La pièce dovrebbe risultare (in tutto, quindi comprendendo le parti non dialogate) di max 45 minuti e il testo dovrebbe essere pronto entro la fine di novembre, al più tardi comunque per quest’anno, per poter consentire a chi vuole metterla in scena di avere tutto il tempo.

Il fine è dare uno strumento:

– a chi ha già partecipato l’anno scorso e ha paura di ripetersi
– agli enti come le scuole che devono presentare un progetto
– a chi vuole aderire ma non se la sente di inventarsi qualcosa
– alle compagnie teatrali professionali e non.

Di seguito una serie di suggestioni (alcune delle quali andranno messe in pratica in fase di regia, ma conoscerle può aiutare il drammaturgo):

– il testo dovrebbe partire da una base di semplicità…mi spiego: potenzialmente lo metteranno in scena compagnie improvvisate, di non professionisti, di persone che magari recitano o fanno una regia per la prima volta in vita loro.

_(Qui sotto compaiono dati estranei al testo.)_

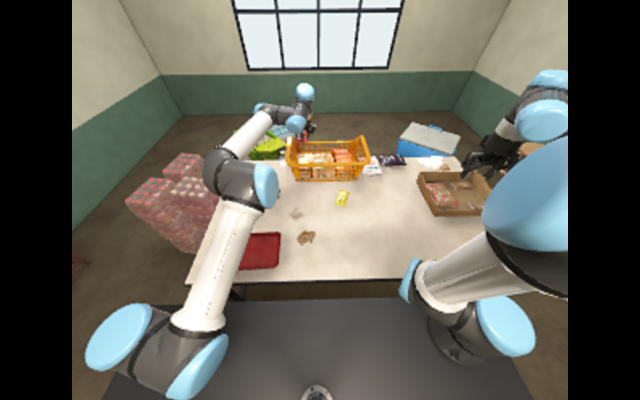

Contemporaneamente, ai teatri e alle compagnie stabili che vorranno aderire, dobbiamo dare la possibilità di metterla in piedi nel tempo libero, senza inficiare il “lavoro remunerato”.

– nella mia idea, per semplificare il lavoro registico, si potrebbe mettere in scena la narrazione base (per chi conoscesse il libro, le vicende dei 2 fratelli, ad esempio) e gestire i racconti che la squadra troverà più significativi a mo’ di sogni, flashback, racconti dei personaggi.

– sarebbe bello prevedere parti corali, anche se non dialogate, in cui si possano far salire “sul palco” un numero illimitato di persone, a seconda della scelta dei vari registi e dei partecipanti.

– il testo dovrà essere concepito in modo da adattarsi allo spazio, alla fine deve essere qualcosa che si può mettere in scena anche in un salotto, su un terrazzo.

Forza forza, che siamo bravi e pieni di emozioni!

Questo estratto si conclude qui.